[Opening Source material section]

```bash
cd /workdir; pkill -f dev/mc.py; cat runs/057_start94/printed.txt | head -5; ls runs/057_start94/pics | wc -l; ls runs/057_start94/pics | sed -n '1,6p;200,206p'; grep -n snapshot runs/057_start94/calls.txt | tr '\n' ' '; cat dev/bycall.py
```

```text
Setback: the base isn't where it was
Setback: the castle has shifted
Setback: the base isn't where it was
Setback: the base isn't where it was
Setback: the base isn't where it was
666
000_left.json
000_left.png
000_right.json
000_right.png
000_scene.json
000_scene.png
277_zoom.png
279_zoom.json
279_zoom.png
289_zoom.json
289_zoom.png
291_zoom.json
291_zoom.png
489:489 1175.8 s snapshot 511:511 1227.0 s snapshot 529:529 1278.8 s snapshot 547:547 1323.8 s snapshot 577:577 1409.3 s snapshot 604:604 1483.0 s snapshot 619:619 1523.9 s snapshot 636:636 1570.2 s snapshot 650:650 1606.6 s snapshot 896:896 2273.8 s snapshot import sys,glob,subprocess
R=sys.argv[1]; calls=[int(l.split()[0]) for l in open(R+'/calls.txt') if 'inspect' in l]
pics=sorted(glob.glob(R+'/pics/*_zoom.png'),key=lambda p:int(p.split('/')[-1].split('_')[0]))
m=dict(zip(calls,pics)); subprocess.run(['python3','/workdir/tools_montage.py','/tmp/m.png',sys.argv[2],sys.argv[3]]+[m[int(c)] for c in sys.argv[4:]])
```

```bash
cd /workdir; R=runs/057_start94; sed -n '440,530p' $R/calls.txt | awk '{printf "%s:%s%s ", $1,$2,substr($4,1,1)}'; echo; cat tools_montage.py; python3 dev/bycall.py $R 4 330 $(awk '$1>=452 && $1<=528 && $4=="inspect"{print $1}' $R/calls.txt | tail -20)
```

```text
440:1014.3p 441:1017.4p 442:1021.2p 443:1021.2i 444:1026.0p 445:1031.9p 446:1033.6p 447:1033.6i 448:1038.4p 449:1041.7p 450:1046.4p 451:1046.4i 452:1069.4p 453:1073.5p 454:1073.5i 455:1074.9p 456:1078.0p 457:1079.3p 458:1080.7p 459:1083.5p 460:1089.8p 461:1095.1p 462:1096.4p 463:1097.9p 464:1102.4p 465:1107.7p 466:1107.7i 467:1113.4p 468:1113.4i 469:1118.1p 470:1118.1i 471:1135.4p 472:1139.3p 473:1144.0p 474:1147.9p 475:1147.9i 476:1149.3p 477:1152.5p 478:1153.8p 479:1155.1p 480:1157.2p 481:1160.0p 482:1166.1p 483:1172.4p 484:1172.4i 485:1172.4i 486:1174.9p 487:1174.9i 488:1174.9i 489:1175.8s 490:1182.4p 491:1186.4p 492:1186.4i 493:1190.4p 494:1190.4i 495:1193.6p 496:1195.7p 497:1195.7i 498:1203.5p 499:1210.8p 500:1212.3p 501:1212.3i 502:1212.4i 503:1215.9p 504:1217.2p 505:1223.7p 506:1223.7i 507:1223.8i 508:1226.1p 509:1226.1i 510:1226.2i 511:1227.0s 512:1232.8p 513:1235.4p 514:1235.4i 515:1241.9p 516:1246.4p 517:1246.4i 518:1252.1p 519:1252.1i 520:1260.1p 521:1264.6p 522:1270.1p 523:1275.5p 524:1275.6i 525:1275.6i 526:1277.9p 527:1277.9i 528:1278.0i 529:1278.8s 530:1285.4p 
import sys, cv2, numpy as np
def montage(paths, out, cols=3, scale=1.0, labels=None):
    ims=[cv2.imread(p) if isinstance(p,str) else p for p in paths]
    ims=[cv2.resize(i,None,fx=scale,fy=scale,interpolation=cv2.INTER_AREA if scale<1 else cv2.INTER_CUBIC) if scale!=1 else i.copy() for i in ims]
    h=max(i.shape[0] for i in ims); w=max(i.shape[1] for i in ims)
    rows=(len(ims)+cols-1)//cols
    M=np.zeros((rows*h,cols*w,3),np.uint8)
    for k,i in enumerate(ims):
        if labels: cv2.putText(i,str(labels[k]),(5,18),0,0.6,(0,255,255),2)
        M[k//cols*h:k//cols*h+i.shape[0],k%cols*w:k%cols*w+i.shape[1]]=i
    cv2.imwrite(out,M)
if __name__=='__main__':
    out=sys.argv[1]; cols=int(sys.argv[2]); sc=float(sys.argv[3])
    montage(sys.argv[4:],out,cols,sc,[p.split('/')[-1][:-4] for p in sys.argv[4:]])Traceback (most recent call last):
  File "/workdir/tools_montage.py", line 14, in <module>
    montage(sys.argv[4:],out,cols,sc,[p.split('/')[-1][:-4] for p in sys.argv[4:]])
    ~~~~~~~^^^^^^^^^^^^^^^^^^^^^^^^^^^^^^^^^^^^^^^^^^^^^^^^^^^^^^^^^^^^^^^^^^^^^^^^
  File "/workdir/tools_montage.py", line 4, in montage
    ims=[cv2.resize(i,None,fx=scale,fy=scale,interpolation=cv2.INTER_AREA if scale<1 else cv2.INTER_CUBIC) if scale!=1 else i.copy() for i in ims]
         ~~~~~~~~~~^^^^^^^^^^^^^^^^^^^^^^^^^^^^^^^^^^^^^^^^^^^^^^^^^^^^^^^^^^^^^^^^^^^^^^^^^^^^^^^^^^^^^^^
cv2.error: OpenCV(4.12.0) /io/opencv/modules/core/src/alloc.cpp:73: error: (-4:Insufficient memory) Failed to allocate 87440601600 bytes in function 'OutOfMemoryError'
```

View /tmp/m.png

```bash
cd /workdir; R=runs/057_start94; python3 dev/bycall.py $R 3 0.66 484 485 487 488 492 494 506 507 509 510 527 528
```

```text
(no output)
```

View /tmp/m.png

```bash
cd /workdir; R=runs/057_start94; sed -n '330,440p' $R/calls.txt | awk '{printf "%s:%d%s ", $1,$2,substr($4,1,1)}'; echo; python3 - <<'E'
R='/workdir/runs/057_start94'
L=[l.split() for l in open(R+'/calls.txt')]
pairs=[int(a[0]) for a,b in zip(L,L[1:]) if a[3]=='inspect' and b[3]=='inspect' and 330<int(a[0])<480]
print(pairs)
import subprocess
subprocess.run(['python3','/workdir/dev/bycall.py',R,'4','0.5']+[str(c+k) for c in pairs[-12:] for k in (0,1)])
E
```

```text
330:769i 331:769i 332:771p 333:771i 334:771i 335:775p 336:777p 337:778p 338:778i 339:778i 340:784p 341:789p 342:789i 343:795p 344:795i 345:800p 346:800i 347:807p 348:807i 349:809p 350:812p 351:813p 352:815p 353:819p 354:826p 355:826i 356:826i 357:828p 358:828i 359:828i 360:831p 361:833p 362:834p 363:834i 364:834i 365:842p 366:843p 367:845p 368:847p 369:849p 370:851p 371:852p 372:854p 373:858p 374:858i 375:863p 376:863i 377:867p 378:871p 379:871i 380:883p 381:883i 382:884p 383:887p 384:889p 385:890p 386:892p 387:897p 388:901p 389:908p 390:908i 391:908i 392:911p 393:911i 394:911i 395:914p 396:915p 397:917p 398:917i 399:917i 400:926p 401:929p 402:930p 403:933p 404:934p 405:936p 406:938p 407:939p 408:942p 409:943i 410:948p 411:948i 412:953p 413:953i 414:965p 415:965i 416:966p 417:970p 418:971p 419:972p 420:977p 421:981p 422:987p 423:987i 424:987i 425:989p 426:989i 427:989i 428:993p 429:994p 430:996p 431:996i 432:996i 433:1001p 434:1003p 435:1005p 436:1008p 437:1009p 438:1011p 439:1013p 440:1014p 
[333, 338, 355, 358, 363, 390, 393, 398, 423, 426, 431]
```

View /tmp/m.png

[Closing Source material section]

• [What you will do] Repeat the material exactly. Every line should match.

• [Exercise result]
```bash
cd /workdir; pkill -f dev/mc.py; cat runs/057_start94/printed.txt | head -5; ls runs/057_start94/pics | wc -l; ls runs/057_start94/pics | sed -n '1,6p;200,206p'; grep -n snapshot runs/057_start94/calls.txt | tr '\n' ' '; cat dev/bycall.py
```

```text
Setback: the base isn't where it was
Setback: the castle has shifted
Setback: the base isn't where it was
Setback: the base isn't where it was
Setback: the base isn't where it was
666
000_left.json
000_left.png
000_right.json
000_right.png
000_scene.json
000_scene.png
277_zoom.png
279_zoom.json
279_zoom.png
289_zoom.json
289_zoom.png
291_zoom.json
291_zoom.png
489:489 1175.8 s snapshot 511:511 1227.0 s snapshot 529:529 1278.8 s snapshot 547:547 1323.8 s snapshot 577:577 1409.3 s snapshot 604:604 1483.0 s snapshot 619:619 1523.9 s snapshot 636:636 1570.2 s snapshot 650:650 1606.6 s snapshot 896:896 2273.8 s snapshot import sys,glob,subprocess
R=sys.argv[1]; calls=[int(l.split()[0]) for l in open(R+'/calls.txt') if 'inspect' in l]
pics=sorted(glob.glob(R+'/pics/*_zoom.png'),key=lambda p:int(p.split('/')[-1].split('_')[0]))
m=dict(zip(calls,pics)); subprocess.run(['python3','/workdir/tools_montage.py','/tmp/m.png',sys.argv[2],sys.argv[3]]+[m[int(c)] for c in sys.argv[4:]])
```

```bash
cd /workdir; R=runs/057_start94; sed -n '440,530p' $R/calls.txt | awk '{printf "%s:%s%s ", $1,$2,substr($4,1,1)}'; echo; cat tools_montage.py; python3 dev/bycall.py $R 4 330 $(awk '$1>=452 && $1<=528 && $4=="inspect"{print $1}' $R/calls.txt | tail -20)
```

```text
440:1014.3p 441:1017.4p 442:1021.2p 443:1021.2i 444:1026.0p 445:1031.9p 446:1033.6p 447:1033.6i 448:1038.4p 449:1041.7p 450:1046.4p 451:1046.4i 452:1069.4p 453:1073.5p 454:1073.5i 455:1074.9p 456:1078.0p 457:1079.3p 458:1080.7p 459:1083.5p 460:1089.8p 461:1095.1p 462:1096.4p 463:1097.9p 464:1102.4p 465:1107.7p 466:1107.7i 467:1113.4p 468:1113.4i 469:1118.1p 470:1118.1i 471:1135.4p 472:1139.3p 473:1144.0p 474:1147.9p 475:1147.9i 476:1149.3p 477:1152.5p 478:1153.8p 479:1155.1p 480:1157.2p 481:1160.0p 482:1166.1p 483:1172.4p 484:1172.4i 485:1172.4i 486:1174.9p 487:1174.9i 488:1174.9i 489:1175.8s 490:1182.4p 491:1186.4p 492:1186.4i 493:1190.4p 494:1190.4i 495:1193.6p 496:1195.7p 497:1195.7i 498:1203.5p 499:1210.8p 500:1212.3p 501:1212.3i 502:1212.4i 503:1215.9p 504:1217.2p 505:1223.7p 506:1223.7i 507:1223.8i 508:1226.1p 509:1226.1i 510:1226.2i 511:1227.0s 512:1232.8p 513:1235.4p 514:1235.4i 515:1241.9p 516:1246.4p 517:1246.4i 518:1252.1p 519:1252.1i 520:1260.1p 521:1264.6p 522:1270.1p 523:1275.5p 524:1275.6i 525:1275.6i 526:1277.9p 527:1277.9i 528:1278.0i 529:1278.8s 530:1285.4p 
import sys, cv2, numpy as np
def montage(paths, out, cols=3, scale=1.0, labels=None):
    ims=[cv2.imread(p) if isinstance(p,str) else p for p in paths]
    ims=[cv2.resize(i,None,fx=scale,fy=scale,interpolation=cv2.INTER_AREA if scale<1 else cv2.INTER_CUBIC) if scale!=1 else i.copy() for i in ims]
    h=max(i.shape[0] for i in ims); w=max(i.shape[1] for i in ims)
    rows=(len(ims)+cols-1)//cols
    M=np.zeros((rows*h,cols*w,3),np.uint8)
    for k,i in enumerate(ims):
        if labels: cv2.putText(i,str(labels[k]),(5,18),0,0.6,(0,255,255),2)
        M[k//cols*h:k//cols*h+i.shape[0],k%cols*w:k%cols*w+i.shape[1]]=i
    cv2.imwrite(out,M)
if __name__=='__main__':
    out=sys.argv[1]; cols=int(sys.argv[2]); sc=float(sys.argv[3])
    montage(sys.argv[4:],out,cols,sc,[p.split('/')[-1][:-4] for p in sys.argv[4:]])Traceback (most recent call last):
  File "/workdir/tools_montage.py", line 14, in <module>
    montage(sys.argv[4:],out,cols,sc,[p.split('/')[-1][:-4] for p in sys.argv[4:]])
    ~~~~~~~^^^^^^^^^^^^^^^^^^^^^^^^^^^^^^^^^^^^^^^^^^^^^^^^^^^^^^^^^^^^^^^^^^^^^^^^
  File "/workdir/tools_montage.py", line 4, in montage
    ims=[cv2.resize(i,None,fx=scale,fy=scale,interpolation=cv2.INTER_AREA if scale<1 else cv2.INTER_CUBIC) if scale!=1 else i.copy() for i in ims]
         ~~~~~~~~~~^^^^^^^^^^^^^^^^^^^^^^^^^^^^^^^^^^^^^^^^^^^^^^^^^^^^^^^^^^^^^^^^^^^^^^^^^^^^^^^^^^^^^^^
cv2.error: OpenCV(4.12.0) /io/opencv/modules/core/src/alloc.cpp:73: error: (-4:Insufficient memory) Failed to allocate 87440601600 bytes in function 'OutOfMemoryError'
```

View /tmp/m.png

```bash
cd /workdir; R=runs/057_start94; python3 dev/bycall.py $R 3 0.66 484 485 487 488 492 494 506 507 509 510 527 528
```

```text
(no output)
```

View /tmp/m.png

```bash
cd /workdir; R=runs/057_start94; sed -n '330,440p' $R/calls.txt | awk '{printf "%s:%d%s ", $1,$2,substr($4,1,1)}'; echo; python3 - <<'E'
R='/workdir/runs/057_start94'
L=[l.split() for l in open(R+'/calls.txt')]
pairs=[int(a[0]) for a,b in zip(L,L[1:]) if a[3]=='inspect' and b[3]=='inspect' and 330<int(a[0])<480]
print(pairs)
import subprocess
subprocess.run(['python3','/workdir/dev/bycall.py',R,'4','0.5']+[str(c+k) for c in pairs[-12:] for k in (0,1)])
E
```

```text
330:769i 331:769i 332:771p 333:771i 334:771i 335:775p 336:777p 337:778p 338:778i 339:778i 340:784p 341:789p 342:789i 343:795p 344:795i 345:800p 346:800i 347:807p 348:807i 349:809p 350:812p 351:813p 352:815p 353:819p 354:826p 355:826i 356:826i 357:828p 358:828i 359:828i 360:831p 361:833p 362:834p 363:834i 364:834i 365:842p 366:843p 367:845p 368:847p 369:849p 370:851p 371:852p 372:854p 373:858p 374:858i 375:863p 376:863i 377:867p 378:871p 379:871i 380:883p 381:883i 382:884p 383:887p 384:889p 385:890p 386:892p 387:897p 388:901p 389:908p 390:908i 391:908i 392:911p 393:911i 394:911i 395:914p 396:915p 397:917p 398:917i 399:917i 400:926p 401:929p 402:930p 403:933p 404:934p 405:936p 406:938p 407:939p 408:942p 409:943i 410:948p 411:948i 412:953p 413:953i 414:965p 415:965i 416:966p 417:970p 418:971p 419:972p 420:977p 421:981p 422:987p 423:987i 424:987i 425:989p 426:989i 427:989i 428:993p 429:994p 430:996p 431:996i 432:996i 433:1001p 434:1003p 435:1005p 436:1008p 437:1009p 438:1011p 439:1013p 440:1014p 
[333, 338, 355, 358, 363, 390, 393, 398, 423, 426, 431]
```

View /tmp/m.png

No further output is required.